A cornucopia of phone problems! Each one different than the last!
The subject for almost every ticket? The thing that is supposed to give me a synopsis right away of the problem?




'Phone' :smithicide:

e: Also, a handy glossary of phone issue descriptions:

The phones are down = My phone isn't working
The phones are not working = Someone told me there was a problem with the phones, I didn't try mine though
The phones are terrible! = The ringback sound plays twice and I'm confused
This has been a problem for months now = I noticed this a couple days ago

Fortis fucked around with this message at 20:50 on May 7, 2014

Belial42
Feb 28, 2007

The Sleeper must awaken...with a damn fine can of Georgia coffee.
A ticket came in:

Hey you know that refurb conference phone you got as a replacement for an end of sales Cisco 7937G? It doesn't do bridging, which we didn't mention we needed. We also gave you a budget of zero which put any replacement Cisco devices entirely out of reach. Fix it.

dogstile
May 1, 2012

fucking clocks
how do they work?

Che Delilas posted:

Just in case you are contemplating this, Laserface, don't. Since I assume you want to keep your new job.

I probably made it way, way to subtle, but I was joking.

Lord Dudeguy
Sep 17, 2006
[Insert good English here]

Fortis posted:

VoIP Issues

- "The phone sounds funny" = I can't adjust to the fact that these phones use Wideband audio and sound amazing.
- "The phone beeps 4 times before ringing" = The phone beeps 4 times before ringing. (gently caress you, Lync certified phones, not being fast enough to negotiate codecs)
- "Voicemail doesn't work" = Exchange UM doesn't transcribe this voicemail from a guy with a stutter properly, and I can't be bothered to listen.
- "The phone sounds warbly" = OK they may have me on this one. I don't notice anything, but CoS is only enabled on our branch routers, and not our datacenter router. I'm fixing that.
- "This is too complicated" = I can't bother to learn new things/It's easier to not do any work and blame IT for the loss of productivity.

Collateral Damage
Jun 13, 2009

I had a user complain that the phone would hang up on them halfway through dialling the number. Turns out they were just a really slow dialler unless it was a familiar number, and the dial tone would time out before they finished.

I told them they can punch the number in first and then lift the handset, but they complained it was too hard to do it that way. :what:

Che Delilas
Nov 23, 2009
FREE TIBET WEED

dogstile posted:

I probably made it way, way to subtle, but I was joking.

I figured you probably were, and figured he was probably too smart to do something like that anyway, but there's always the off chance that someone is the exact combination of naive and eager to please that would result in them taking you seriously and ruining their careers. I wouldn't want that on your conscience.

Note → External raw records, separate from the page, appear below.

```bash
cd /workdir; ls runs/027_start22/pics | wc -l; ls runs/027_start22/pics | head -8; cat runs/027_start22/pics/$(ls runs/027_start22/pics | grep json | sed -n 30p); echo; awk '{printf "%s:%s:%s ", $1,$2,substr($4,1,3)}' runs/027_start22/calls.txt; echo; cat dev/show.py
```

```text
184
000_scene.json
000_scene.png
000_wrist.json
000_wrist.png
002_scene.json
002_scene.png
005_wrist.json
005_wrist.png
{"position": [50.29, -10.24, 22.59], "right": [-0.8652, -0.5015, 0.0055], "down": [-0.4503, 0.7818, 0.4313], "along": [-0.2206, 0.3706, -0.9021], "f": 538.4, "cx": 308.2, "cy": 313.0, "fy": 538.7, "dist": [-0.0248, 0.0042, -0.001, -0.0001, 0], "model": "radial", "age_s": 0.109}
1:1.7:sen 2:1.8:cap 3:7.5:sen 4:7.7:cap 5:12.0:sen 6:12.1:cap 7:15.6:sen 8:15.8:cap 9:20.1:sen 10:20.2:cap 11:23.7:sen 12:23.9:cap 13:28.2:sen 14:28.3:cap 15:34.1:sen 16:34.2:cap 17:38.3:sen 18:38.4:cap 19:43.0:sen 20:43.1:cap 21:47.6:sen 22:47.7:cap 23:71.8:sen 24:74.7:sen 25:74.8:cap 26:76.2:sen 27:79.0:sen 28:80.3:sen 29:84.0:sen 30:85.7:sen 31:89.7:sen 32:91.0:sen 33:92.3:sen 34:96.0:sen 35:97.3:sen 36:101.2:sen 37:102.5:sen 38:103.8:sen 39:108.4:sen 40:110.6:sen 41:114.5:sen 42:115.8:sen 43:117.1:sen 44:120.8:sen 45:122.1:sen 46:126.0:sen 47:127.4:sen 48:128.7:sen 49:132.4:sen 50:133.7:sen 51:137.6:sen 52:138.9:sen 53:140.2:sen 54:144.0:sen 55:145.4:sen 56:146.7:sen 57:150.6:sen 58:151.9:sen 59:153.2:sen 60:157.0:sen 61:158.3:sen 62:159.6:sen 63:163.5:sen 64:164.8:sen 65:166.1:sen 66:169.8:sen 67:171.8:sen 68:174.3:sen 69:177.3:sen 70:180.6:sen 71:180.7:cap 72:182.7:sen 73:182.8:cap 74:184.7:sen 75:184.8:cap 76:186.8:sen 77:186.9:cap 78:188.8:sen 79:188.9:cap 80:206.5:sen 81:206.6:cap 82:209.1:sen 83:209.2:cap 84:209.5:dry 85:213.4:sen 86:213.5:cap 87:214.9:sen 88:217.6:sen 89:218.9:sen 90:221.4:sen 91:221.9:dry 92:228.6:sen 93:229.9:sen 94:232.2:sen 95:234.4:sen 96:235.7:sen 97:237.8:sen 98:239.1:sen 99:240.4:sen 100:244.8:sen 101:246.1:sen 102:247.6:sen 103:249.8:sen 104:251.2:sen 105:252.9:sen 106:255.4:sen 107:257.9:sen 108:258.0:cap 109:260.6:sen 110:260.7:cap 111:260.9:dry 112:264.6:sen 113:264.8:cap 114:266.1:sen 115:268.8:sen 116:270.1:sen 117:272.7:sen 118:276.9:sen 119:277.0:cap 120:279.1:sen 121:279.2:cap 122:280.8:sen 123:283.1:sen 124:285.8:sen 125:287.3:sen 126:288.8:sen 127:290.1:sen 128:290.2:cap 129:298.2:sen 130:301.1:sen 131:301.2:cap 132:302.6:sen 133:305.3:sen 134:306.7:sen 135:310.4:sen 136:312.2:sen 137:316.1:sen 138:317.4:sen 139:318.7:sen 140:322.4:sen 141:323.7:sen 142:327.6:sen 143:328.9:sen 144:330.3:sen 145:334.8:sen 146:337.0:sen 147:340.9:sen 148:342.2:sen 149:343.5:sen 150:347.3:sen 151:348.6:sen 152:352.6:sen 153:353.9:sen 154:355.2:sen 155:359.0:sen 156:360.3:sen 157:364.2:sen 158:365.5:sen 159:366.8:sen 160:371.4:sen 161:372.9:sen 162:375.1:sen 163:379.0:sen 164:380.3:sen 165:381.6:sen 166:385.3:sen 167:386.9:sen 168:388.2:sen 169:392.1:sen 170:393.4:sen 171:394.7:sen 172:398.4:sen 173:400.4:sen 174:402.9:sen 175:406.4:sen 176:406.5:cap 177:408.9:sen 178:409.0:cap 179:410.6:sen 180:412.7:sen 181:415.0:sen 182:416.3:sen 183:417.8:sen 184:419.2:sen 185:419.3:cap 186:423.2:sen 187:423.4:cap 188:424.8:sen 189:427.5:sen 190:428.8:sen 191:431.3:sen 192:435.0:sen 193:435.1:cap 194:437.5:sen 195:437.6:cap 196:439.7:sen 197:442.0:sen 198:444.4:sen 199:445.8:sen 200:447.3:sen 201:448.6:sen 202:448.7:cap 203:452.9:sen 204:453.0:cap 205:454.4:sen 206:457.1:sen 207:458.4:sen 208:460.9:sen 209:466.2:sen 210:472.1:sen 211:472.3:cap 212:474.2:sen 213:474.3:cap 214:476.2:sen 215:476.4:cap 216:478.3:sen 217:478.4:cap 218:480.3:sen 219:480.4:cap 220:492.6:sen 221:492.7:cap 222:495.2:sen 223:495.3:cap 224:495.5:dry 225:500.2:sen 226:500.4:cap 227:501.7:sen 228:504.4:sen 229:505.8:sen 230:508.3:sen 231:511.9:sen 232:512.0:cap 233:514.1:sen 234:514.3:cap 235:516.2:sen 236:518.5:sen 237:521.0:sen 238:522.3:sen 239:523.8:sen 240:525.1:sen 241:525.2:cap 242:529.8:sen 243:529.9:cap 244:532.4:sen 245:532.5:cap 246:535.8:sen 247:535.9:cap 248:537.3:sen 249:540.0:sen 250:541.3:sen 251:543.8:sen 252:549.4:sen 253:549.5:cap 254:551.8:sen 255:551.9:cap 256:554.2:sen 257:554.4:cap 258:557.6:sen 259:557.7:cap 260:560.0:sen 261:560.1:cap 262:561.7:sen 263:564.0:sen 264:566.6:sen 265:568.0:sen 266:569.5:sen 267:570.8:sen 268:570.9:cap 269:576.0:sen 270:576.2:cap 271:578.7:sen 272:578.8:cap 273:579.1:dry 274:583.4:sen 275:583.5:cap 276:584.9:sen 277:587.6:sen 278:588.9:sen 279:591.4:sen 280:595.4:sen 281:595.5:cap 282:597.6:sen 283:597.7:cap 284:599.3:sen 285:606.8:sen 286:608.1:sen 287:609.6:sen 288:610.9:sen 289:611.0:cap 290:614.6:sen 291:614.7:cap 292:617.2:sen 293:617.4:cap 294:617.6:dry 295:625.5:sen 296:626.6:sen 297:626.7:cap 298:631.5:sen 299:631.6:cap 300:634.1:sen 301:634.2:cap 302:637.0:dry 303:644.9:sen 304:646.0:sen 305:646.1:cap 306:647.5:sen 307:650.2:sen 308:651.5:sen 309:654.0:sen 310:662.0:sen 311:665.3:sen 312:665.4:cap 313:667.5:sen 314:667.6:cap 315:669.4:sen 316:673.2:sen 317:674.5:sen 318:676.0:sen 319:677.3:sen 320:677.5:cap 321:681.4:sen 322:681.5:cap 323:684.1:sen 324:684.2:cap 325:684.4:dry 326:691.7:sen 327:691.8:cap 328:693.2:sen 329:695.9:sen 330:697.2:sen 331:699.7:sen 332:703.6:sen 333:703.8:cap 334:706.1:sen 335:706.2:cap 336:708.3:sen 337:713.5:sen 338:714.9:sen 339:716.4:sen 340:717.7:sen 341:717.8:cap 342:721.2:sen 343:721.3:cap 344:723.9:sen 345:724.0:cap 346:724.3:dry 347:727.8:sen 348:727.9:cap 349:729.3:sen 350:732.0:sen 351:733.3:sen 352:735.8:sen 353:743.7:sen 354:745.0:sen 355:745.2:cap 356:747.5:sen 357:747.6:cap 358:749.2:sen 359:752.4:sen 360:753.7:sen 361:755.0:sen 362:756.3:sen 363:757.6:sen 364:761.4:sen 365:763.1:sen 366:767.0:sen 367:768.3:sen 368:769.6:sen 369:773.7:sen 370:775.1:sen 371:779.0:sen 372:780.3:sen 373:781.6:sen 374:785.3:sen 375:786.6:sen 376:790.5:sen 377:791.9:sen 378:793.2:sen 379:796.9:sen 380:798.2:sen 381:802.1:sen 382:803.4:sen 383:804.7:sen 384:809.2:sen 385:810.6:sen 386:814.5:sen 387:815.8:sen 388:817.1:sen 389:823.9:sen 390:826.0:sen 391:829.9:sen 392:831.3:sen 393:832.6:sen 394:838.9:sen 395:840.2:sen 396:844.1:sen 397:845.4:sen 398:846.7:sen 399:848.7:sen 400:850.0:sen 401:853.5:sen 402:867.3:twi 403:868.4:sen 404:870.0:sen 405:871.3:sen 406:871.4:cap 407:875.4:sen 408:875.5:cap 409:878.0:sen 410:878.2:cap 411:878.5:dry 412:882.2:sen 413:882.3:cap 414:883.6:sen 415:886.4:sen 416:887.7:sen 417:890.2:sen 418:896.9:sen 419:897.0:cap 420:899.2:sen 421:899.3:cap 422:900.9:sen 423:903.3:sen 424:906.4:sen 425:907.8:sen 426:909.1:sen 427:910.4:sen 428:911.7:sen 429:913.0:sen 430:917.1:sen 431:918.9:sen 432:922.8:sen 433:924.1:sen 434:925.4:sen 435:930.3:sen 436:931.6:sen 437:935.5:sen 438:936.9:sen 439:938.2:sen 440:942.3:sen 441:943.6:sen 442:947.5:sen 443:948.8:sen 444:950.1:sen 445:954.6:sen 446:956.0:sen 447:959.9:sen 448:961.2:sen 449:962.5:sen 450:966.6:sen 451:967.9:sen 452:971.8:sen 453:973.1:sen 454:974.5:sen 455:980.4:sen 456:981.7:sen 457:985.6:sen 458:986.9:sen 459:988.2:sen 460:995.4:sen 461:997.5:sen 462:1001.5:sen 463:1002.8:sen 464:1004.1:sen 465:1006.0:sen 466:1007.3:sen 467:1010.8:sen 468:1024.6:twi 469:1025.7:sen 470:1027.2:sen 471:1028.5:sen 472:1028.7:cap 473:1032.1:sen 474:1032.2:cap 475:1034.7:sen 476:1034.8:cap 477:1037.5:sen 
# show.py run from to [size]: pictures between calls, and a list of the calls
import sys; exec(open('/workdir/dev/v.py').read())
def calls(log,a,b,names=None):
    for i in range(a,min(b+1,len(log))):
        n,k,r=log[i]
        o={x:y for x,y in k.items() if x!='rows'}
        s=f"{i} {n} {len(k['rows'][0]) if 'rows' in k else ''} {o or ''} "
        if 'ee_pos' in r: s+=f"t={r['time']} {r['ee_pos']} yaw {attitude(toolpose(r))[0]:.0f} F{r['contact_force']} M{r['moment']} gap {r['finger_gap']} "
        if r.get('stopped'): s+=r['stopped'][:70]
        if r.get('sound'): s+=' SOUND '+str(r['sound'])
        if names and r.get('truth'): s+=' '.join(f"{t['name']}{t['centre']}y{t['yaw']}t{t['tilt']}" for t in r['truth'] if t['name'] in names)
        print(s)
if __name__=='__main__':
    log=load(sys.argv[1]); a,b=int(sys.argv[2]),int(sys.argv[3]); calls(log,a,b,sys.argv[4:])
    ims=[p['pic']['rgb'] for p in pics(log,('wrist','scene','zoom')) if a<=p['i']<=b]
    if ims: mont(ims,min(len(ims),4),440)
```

I mean, I have to tell someone, "Don't let your boss piss into your mouth" at least once a month in these threads, and sometimes that doesn't even take. Just making sure. :shrug:

Volmarias
Dec 31, 2002

EMAIL... THE INTERNET... SEARCH ENGINES...

Che Delilas posted:

I mean, I have to tell someone, "Don't let your boss piss into your mouth"

But it's refreshing and I enjoy the taste!

Che Delilas
Nov 23, 2009
FREE TIBET WEED

Volmarias posted:

But it's refreshing and I enjoy the taste!

And it cools me off when I'm DIGGING.

Scikar
Nov 20, 2005

5? Seriously?

Lord Dudeguy posted:

- "The phone beeps 4 times before ringing" = The phone beeps 4 times before ringing. (gently caress you, Lync certified phones, not being fast enough to negotiate codecs)

This might sound weird but check the handle count for the services on your edge server. We had this exact issue but we noticed it went away if we rebooted the edge, and on closer look when it happened the service would completely lock up if you tried to restart it and there was an obvious handle leak in the service executable. The only fix was to reboot the box entirely. We reported it to MS but they wouldn't look at it until we had everything patched, which we couldn't do due to issues with our combined 2010/2013 environment. It went away at some point but I'm not sure what the permanent fix was.

Dick Trauma
Nov 30, 2007

God damn it, you've got to be kind.
I tried to boil my situation down into something short of epic length and I can't. There's just too much to say, too much to explain. Even at its shortest it's still 1500 words, and that's leaving out some good stuff.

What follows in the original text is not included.